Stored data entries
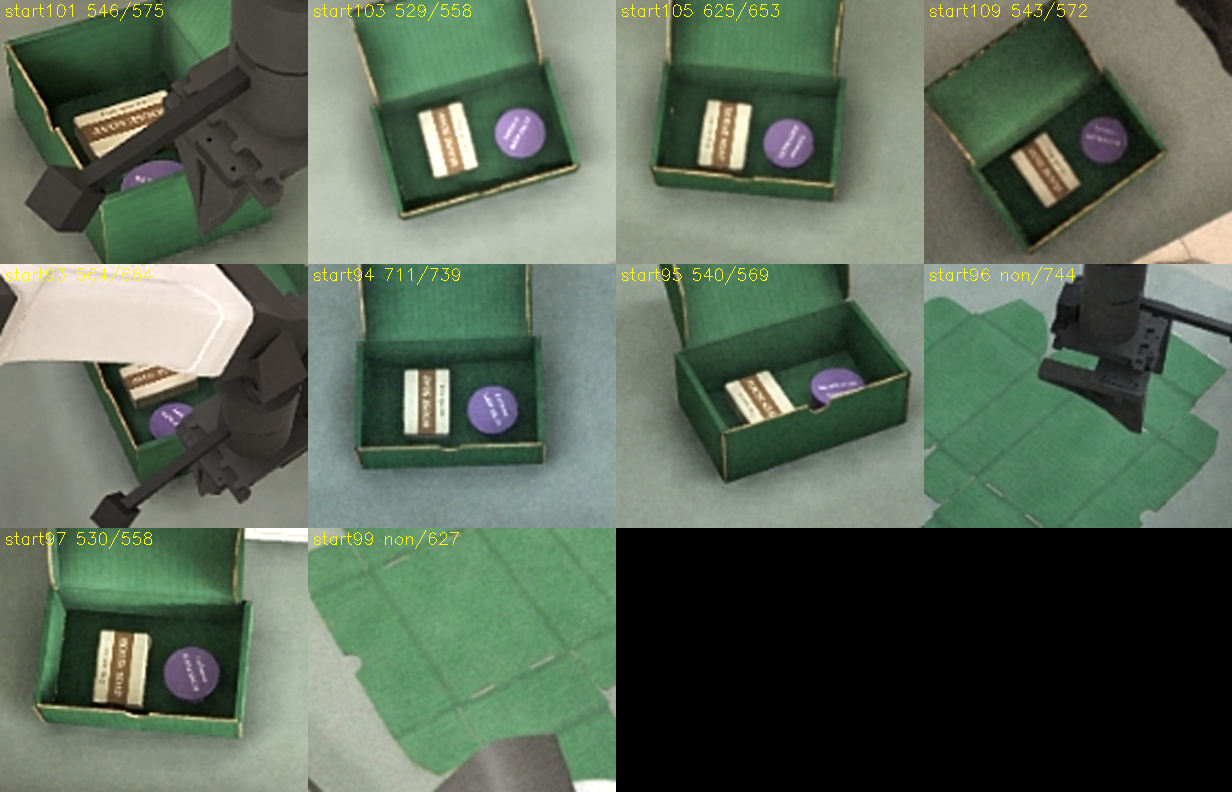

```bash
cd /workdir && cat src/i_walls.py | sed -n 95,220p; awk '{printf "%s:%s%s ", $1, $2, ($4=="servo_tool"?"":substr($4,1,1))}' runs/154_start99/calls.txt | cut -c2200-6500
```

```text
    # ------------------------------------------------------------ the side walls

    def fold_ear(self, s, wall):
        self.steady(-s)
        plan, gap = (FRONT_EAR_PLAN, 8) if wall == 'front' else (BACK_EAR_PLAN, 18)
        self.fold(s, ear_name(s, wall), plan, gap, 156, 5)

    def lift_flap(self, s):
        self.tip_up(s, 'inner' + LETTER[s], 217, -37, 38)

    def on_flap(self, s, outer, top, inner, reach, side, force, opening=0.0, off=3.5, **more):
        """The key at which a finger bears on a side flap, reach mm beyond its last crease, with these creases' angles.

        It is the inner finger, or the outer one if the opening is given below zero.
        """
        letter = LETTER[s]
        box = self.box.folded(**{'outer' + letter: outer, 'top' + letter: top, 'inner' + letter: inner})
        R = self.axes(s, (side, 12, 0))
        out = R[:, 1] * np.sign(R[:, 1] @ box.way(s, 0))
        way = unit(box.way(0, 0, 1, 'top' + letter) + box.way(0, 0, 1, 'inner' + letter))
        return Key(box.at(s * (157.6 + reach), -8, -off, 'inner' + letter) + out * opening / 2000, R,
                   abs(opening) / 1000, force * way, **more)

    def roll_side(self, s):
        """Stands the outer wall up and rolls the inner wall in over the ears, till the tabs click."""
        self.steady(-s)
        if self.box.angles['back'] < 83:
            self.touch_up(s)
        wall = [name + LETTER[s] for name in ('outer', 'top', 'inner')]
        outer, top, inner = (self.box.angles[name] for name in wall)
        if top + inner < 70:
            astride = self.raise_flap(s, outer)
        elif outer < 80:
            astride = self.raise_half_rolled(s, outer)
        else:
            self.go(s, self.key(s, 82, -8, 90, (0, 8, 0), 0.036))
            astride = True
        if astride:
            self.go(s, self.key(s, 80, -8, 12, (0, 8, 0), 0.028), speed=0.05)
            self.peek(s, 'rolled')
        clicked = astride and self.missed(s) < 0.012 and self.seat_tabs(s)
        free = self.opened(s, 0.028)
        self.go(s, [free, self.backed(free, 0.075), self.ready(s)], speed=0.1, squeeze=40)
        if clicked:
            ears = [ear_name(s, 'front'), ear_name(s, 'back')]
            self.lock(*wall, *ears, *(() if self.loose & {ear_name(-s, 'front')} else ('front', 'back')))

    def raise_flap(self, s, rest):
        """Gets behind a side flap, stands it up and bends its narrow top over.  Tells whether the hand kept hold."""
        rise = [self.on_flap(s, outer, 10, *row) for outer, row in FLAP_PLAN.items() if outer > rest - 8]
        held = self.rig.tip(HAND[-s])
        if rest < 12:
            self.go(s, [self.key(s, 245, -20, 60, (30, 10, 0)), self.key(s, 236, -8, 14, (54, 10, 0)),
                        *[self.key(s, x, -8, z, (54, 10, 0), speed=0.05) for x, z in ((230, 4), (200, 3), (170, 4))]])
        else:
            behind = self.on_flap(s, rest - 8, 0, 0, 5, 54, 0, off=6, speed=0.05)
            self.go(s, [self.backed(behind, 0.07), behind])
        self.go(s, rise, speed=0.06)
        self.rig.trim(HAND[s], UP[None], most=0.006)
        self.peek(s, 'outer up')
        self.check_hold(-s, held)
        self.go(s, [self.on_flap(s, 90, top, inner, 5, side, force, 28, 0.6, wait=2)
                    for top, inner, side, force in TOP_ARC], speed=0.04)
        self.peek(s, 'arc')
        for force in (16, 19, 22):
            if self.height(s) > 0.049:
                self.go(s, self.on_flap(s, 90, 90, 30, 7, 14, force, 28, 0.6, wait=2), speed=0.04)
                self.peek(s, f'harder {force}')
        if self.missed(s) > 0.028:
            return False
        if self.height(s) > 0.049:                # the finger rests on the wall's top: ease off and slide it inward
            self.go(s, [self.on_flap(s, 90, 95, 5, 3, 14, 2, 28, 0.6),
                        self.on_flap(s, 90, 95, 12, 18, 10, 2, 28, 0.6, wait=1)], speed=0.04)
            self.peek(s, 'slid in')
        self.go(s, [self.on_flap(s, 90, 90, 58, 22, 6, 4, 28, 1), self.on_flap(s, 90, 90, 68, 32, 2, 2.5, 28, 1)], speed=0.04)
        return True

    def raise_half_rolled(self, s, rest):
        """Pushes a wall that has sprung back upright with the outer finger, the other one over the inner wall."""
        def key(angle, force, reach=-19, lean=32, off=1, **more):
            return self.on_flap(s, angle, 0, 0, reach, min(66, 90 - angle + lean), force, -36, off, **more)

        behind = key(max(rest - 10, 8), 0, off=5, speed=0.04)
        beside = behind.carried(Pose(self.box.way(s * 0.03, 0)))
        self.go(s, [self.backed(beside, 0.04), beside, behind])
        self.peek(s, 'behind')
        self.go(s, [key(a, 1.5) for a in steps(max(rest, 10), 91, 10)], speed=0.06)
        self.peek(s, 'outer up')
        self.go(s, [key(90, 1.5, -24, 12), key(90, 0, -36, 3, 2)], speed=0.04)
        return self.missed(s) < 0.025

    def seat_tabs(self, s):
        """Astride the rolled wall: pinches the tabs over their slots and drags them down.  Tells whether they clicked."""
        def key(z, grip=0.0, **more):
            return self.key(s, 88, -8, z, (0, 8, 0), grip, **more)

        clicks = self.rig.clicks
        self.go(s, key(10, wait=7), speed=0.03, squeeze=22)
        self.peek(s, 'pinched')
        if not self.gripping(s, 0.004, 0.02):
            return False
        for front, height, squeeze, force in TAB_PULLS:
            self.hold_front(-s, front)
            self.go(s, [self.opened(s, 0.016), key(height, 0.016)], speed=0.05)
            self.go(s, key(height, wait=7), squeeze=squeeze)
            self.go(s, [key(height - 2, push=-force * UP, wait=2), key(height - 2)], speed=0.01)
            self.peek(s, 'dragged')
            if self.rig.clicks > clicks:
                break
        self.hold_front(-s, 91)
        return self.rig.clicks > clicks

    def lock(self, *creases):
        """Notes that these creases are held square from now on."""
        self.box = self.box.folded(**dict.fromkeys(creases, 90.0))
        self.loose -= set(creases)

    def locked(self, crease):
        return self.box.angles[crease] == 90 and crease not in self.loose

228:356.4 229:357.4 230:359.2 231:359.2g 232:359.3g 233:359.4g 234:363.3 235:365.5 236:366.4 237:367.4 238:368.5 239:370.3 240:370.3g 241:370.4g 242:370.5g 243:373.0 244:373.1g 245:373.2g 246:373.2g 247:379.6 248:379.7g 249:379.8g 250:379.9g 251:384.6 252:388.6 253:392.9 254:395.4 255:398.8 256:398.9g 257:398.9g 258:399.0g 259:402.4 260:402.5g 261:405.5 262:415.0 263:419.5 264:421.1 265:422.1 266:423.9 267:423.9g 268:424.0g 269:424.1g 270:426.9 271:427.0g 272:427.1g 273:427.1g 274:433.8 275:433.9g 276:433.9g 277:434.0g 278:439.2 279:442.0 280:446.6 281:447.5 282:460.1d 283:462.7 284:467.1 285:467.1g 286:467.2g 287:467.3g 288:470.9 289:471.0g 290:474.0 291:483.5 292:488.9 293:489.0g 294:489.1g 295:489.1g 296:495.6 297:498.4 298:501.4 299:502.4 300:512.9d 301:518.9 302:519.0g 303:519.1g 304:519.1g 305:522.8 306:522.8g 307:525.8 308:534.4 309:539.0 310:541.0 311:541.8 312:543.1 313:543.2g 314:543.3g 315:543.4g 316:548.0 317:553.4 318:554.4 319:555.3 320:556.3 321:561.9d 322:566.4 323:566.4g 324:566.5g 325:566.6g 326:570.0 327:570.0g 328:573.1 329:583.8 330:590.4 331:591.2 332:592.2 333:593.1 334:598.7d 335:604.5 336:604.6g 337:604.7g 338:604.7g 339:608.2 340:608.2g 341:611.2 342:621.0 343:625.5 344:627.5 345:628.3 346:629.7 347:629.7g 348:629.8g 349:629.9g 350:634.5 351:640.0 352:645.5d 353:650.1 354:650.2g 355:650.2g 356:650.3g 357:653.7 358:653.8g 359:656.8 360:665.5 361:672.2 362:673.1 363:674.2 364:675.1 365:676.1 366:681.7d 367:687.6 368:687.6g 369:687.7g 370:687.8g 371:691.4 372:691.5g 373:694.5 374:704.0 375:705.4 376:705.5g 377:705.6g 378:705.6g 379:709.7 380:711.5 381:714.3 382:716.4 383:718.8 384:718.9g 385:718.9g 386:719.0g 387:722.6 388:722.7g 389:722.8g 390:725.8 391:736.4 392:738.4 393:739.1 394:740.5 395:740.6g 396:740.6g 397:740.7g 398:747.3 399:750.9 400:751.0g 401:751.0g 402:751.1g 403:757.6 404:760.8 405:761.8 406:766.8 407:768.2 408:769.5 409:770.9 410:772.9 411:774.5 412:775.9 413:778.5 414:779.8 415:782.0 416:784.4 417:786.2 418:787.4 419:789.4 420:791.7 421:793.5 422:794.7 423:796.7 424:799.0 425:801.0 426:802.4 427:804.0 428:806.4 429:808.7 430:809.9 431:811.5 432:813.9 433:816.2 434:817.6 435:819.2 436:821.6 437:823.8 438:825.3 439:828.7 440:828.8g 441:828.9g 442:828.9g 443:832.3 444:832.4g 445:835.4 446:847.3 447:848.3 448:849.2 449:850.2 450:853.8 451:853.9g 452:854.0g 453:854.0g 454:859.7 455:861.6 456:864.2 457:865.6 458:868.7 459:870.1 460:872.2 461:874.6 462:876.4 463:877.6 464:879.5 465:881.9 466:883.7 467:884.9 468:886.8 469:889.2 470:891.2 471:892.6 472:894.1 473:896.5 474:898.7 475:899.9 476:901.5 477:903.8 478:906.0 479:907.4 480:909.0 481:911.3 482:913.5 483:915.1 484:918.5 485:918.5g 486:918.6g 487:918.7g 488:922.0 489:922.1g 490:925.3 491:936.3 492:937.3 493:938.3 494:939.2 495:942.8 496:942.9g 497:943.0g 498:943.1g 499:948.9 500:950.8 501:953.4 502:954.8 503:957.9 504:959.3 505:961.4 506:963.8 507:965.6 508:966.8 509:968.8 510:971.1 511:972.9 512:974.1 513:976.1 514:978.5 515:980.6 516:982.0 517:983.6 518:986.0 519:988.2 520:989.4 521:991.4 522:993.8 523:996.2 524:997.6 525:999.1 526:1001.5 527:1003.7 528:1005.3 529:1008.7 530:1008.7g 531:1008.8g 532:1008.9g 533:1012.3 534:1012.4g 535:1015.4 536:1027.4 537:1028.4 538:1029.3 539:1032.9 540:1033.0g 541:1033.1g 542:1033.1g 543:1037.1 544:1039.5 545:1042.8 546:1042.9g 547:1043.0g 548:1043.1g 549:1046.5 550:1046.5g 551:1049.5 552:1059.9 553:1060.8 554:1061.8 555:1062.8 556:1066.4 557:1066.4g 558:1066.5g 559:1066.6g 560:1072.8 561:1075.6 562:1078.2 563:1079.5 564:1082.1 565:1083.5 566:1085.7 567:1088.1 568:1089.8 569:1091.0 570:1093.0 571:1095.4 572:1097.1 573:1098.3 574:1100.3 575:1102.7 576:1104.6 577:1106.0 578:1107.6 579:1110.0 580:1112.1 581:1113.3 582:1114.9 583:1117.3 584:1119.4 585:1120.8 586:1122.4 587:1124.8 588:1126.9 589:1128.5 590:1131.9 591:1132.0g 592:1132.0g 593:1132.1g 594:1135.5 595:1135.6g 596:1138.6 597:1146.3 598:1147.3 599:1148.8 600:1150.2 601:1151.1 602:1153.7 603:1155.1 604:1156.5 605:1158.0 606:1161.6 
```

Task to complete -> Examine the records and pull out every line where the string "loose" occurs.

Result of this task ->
            self.lock(*wall, *ears, *(() if self.loose & {ear_name(-s, 'front')} else ('front', 'back')))
        self.loose -= set(creases)
        return self.box.angles[crease] == 90 and crease not in self.loose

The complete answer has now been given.